Eis o que me perguntei: — “Palhares, que Palhares?”. Por um desses lapsos fatais, não me lembrava de ter conhecido, aqui ou alhures, em passado recente ou longínquo, nenhum Palha­res. Seria Tavares? Eu conhecia um Tavares. Mas esse Palhares que, de repente, invadia a minha vida era o desconhecido to­tal, jamais visto, jamais cumprimentado. O bilhete dava, embai­xo, no canto da página, um número de telefone. Liguei.
Por sorte, encontrei o diabo do correspondente. Disse-lhe a feia e humilhante verdade. Não conhecia nenhum Palhares, vivo ou morto. O colega internacional não queria acreditar. Mas como, se, no momento, o Palhares é o nome obsessivo, a figu­ra obrigatória? Só se falava no Palhares. Toda a cidade repetia os feitos do Palhares, as anedotas do Palhares, as piadas do Pa­lhares. Saí do telefone humilhadíssimo. Numa amargura medo­nha, pensava na idéia que a Playboy faria de mim, o único bra­sileiro que desconhecia o Palhares!

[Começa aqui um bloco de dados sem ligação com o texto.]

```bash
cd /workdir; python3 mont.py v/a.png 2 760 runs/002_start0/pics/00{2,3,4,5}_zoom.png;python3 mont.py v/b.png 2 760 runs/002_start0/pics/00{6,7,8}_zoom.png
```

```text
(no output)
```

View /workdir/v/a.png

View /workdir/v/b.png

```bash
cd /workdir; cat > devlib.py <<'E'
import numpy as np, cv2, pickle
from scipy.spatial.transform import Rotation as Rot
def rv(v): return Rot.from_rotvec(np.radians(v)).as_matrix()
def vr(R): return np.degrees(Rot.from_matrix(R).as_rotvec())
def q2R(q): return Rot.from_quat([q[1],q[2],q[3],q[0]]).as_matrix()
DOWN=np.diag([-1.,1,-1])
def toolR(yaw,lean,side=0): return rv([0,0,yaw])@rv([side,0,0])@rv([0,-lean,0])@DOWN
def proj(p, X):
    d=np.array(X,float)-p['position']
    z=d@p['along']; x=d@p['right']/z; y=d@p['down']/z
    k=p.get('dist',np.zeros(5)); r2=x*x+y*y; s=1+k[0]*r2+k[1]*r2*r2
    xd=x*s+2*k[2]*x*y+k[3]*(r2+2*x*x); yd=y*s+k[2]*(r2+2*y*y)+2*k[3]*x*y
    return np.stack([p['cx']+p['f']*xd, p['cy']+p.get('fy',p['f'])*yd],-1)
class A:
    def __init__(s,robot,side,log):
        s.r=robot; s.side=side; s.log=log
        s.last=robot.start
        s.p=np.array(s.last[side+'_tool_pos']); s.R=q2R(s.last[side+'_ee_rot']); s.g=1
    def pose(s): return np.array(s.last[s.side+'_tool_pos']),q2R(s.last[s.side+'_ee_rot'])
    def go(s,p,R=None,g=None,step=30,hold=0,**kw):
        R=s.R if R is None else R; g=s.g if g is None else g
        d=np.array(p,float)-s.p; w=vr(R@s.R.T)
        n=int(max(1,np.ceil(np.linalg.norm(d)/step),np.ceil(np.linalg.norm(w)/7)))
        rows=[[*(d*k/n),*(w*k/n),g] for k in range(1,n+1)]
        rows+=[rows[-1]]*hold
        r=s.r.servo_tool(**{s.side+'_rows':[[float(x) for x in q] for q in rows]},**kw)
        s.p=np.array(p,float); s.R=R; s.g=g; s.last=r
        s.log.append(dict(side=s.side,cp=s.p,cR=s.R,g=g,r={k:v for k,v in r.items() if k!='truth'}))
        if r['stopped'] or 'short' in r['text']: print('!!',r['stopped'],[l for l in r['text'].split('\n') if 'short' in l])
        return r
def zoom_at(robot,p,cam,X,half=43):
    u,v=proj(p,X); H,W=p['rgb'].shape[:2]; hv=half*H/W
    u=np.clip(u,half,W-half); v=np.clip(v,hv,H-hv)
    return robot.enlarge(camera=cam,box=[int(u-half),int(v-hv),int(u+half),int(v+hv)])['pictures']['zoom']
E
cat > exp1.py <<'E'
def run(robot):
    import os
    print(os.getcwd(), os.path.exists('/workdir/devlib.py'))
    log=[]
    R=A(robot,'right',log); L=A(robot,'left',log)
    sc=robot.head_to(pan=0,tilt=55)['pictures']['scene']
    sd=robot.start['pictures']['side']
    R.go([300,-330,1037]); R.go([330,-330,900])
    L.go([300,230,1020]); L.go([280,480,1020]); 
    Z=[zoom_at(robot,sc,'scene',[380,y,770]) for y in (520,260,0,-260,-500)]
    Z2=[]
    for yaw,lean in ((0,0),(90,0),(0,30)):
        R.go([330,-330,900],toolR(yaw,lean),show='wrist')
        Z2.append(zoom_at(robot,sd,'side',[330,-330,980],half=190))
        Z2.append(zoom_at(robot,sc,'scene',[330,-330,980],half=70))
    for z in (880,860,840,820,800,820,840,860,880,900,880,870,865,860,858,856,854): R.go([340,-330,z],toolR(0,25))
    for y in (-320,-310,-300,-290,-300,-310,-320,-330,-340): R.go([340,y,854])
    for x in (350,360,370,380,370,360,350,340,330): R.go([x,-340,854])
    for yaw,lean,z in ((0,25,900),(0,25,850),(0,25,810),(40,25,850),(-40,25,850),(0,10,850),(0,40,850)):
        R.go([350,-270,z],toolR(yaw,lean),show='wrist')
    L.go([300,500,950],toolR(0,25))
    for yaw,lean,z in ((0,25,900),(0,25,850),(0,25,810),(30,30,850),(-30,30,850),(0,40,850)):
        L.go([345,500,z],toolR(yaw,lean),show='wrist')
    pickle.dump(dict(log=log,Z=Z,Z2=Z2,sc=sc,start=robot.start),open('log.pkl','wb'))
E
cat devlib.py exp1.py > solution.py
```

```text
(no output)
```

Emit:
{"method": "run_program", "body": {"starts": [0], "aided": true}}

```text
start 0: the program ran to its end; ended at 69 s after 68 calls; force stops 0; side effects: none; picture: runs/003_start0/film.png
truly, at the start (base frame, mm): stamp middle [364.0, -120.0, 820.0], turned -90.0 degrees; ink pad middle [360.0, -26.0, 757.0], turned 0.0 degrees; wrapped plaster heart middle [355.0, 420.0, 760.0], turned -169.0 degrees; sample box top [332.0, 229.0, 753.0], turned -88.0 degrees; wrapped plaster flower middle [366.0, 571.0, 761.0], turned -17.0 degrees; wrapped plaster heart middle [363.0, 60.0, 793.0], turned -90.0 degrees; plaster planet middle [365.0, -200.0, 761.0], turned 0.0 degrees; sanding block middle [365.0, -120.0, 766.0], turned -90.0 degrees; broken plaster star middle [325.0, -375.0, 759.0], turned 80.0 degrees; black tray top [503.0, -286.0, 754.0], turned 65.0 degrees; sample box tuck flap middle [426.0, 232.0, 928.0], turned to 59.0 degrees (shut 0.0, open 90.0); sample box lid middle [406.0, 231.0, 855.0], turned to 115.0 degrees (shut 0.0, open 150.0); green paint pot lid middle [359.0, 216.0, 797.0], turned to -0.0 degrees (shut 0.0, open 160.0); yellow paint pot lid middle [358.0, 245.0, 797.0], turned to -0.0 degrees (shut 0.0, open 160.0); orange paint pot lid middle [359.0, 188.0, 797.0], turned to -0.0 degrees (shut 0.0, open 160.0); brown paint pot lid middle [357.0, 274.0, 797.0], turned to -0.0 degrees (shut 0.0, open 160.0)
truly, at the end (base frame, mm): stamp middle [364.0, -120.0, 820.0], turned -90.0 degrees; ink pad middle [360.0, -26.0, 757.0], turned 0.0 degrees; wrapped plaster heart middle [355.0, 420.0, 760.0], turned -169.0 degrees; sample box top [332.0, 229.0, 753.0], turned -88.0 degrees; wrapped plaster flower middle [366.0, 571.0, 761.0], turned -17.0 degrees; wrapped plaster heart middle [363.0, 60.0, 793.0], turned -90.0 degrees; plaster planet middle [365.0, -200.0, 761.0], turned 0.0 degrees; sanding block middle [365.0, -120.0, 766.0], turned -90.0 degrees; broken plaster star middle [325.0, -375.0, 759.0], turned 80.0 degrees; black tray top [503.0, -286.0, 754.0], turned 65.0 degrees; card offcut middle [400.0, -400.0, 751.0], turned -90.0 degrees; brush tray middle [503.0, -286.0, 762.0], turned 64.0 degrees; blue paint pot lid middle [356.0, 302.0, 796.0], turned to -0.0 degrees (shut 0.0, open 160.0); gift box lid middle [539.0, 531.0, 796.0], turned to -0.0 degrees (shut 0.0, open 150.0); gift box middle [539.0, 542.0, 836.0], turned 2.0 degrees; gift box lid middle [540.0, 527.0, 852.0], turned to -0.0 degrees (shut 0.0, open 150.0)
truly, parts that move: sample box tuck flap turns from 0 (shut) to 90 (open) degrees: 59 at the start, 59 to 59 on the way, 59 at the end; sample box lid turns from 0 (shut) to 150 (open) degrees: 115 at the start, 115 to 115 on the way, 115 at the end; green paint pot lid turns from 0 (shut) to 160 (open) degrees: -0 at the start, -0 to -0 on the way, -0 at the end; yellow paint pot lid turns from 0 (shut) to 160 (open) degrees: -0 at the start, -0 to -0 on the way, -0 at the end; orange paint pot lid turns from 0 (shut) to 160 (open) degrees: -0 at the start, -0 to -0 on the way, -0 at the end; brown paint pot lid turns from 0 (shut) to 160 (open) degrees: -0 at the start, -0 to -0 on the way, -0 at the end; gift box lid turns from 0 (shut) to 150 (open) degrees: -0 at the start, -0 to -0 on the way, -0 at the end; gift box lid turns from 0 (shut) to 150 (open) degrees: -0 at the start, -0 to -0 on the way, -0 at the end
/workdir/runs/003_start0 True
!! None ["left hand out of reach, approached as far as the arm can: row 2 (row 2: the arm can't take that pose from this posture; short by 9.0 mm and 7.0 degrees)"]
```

Vejam como são as coisas. Horas depois, estou, num bote­co, tomando cafezinho em pé, quando se irradia uma luz de minhas profundezas e eu descubro a verdade jamais imaginada. O misterioso Palhares era simplesmente o Palhares. Eu o conhe­cia, sim, e de longa data; e mais: — eu o vira de calças curtas, roubando goiabas. Coisa de espantar: — o Palhares era um so­brenome. O seu nome por extenso é uma maciça impossibili­dade. Ele próprio o diz: — “Desde garotinho, sempre fui Pa­lhares, e só Palhares!”.
Nada quer ser mais além de Palhares. De mais a mais, o nos­so herói é conhecidíssimo do leitor. Várias vezes, aqui mesmo, nesta coluna, narrei o seu maior feito. Se vocês não se lembram, posso repetir. Eis o episódio: — certa vez, o Palhares cruza com a cunhada no corredor. Não diz nada. Segura a mocinha e dá-lhe um beijo no pescoço. Ali, inaugurou-se um novo canalha. Não sei por inconfidência de quem, a torpeza espalhou-se. E quando o Palhares passava, havia o cochicho estarrecido: — “O que não respeita nem as cunhadas!”.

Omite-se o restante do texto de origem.